Mathematical Induction problem.

1. Apr 27, 2012

charmedbeauty

1. The problem statement, all variables and given/known data

(1/2!)+(2/3!)+(3/4!)+.....+(n/(n+1)!)

a) calculate for a few small values of n.
b) Make a conjecture about a formula for this expression
c)Prove your conjecture by mathematical induction.

2. Relevant equations

3. The attempt at a solution

So for the first part I just used values n=1,2,3

so..

n=1

1/2!=1/2

n=2

2/3! = 1/6+1/2

n=3

3/4! = 1/8+1/6+1/2.

for part b)

make a conjecture about the formula

It should be ((n+1)!-1)/(n+1)!

for part c) I am getting stuck...

test for n=1, which is true

assume true for n=k

show true for n=k+1

so....

(1/2!)+(2/3!+(3/4!)+....+(k/(k+1)!)+((k+1)/(k+2)!) = ((k+2)!-1)/(k+2)!

where

(1/2!)+(2/3!+(3/4!)+....+(k/(k+1)!)= ((k+1)!-1)/(k+1)!

so...

((k+1)!-1)/(k+1)!+(k+1)/(k+2)!= ((k+2)!-1)/(k+2)!

but Im lost as to where to go from here, have I made a mistake???

Help!

Last edited: Apr 27, 2012
2. Apr 27, 2012

Office_Shredder

Staff Emeritus
2/3! is 1/3, not 1/6. Witing it out as 1/8+1/3+1/2 (correcting your answer for n=3) is not particularly enlightening. Put the fractions together!

n=1: 1/2
n=2: 5/6
n=3 47/48

is some sort of pattern beginning to emerge?
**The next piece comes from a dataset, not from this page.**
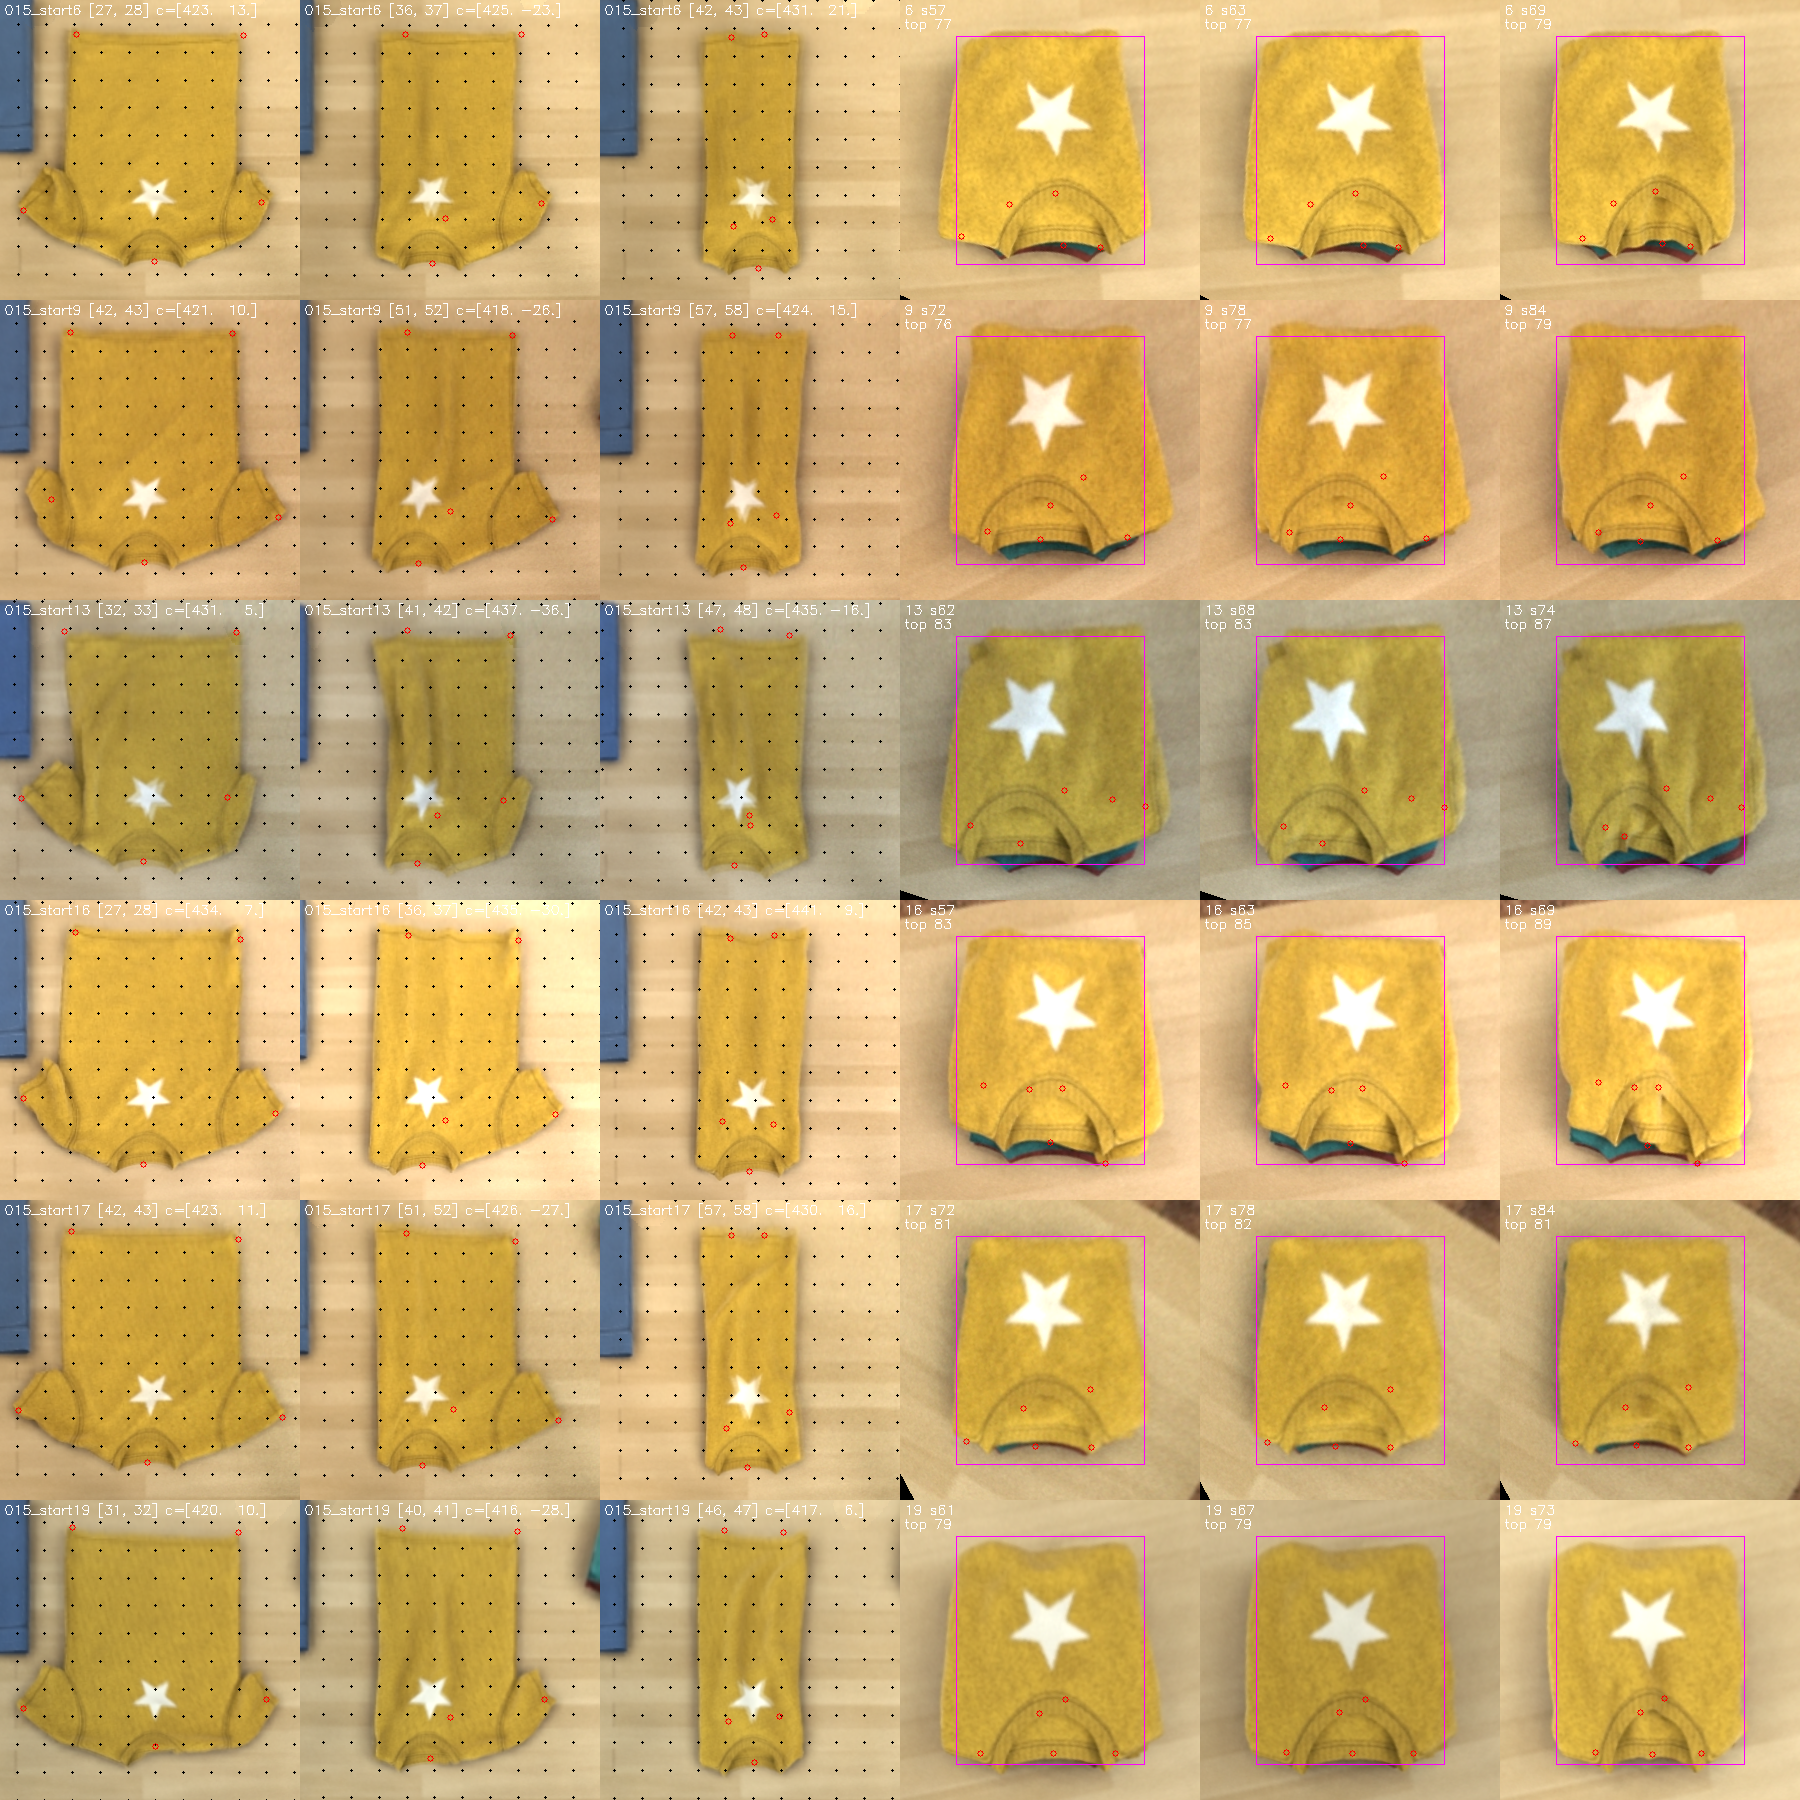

Your conjectured formula is just the definition so isn't what they're looking for. What you should try to do is come up with what's called a "closed form" expression - an expression for the sum that involves no big summation of terms.

3. Apr 27, 2012

charmedbeauty

How about now is that correct for b)??(look at original post I edited). but I'm a little lost on c)